There are some things to understand about bonds before you choose investing in them. If you do not understand this type of investment vehicle, it may cause you to buy the wrong bonds, with the wrong maturity date.
There are 3 most important things to consider when purchasing a bond. They are: par value, maturity date and last but not lease coupon rate.
Bond’s par value is the amount of money you get when the bond arrives at maturity. Par can be seen as the price of bond. You will receive your initial investment back at the time the bond reached its maturity.
The expiry date or maturity date refer to which the obligation to achieve full value. On this day you will receive your initial investment plus the interest you earn money. It is important to note that if you pay more for loans, real value of the bond when reach maturity is still the same.
Naturally, there are many types of bonds to choose from, including: U.S. government, municipal, asset-backed securities, corporate, mortgage, bonds federal securities and foreign government’s securities. Bonds from corporate state and local state may be drawn before arriving at maturation will along with the date on which the Company or issue of your initial investment back, the interest of the government that it took days. But on the other hand, federal Bonds may not be “called”.
The coupon bond is the interest received over the maturity time. This number is saved as a percentage, and you have to use more information to know what will interest. A bond that has a nominal value of $ 2000 with coupon rate of 5% will give you approximately $ 100 annually until it reaches maturity. But in the case of the bond with coupon rate of 3% and interest rates on new loans is being offered at 4%, while waiting for a maturity, you may expect it could be sold below par.

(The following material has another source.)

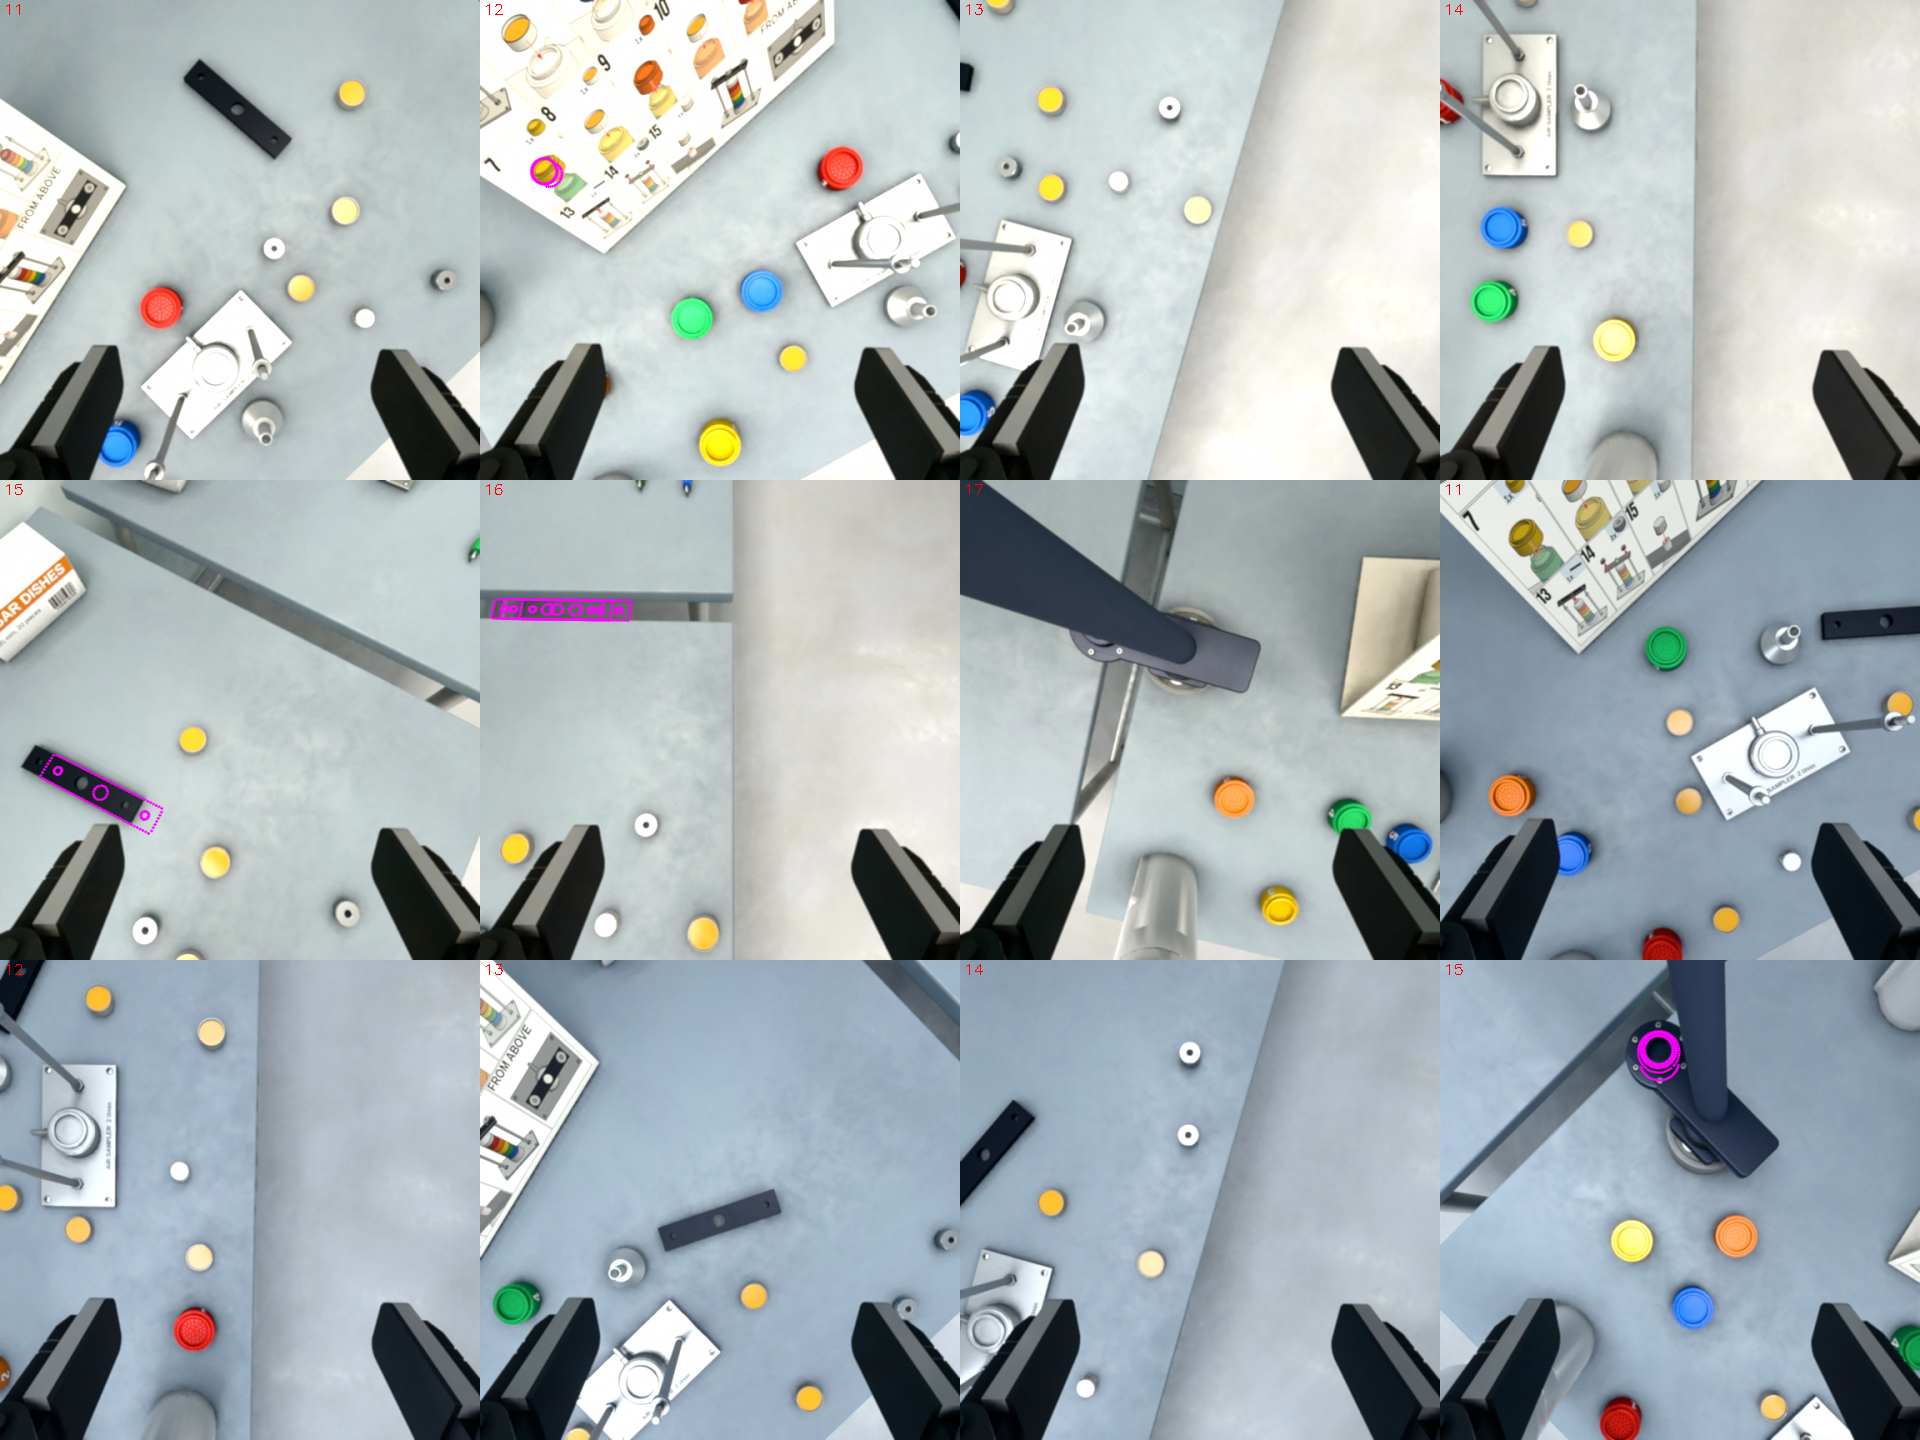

Since the bonds aren’t issued by banks, few people know and understand how to buying bonds as the first step in investing in bonds. Bellow you will find two ways where to buy bonds and how this can be done.
1. Most bonds are sold through brokers in brokerage firms. You can use a broker or brokerage firm for purchasing particular bonds or you can go right away to the government. A brokerage firm surely will charge a commission. If you use a broker, shop around for lowest commissions!
2. Buy directly from the government is not as difficult as it once was. There is a program called Treasury Direct. In this program, all your bonds will be put in one account for your convenience to manage them. This way you no need to deal with brokerage firm anymore.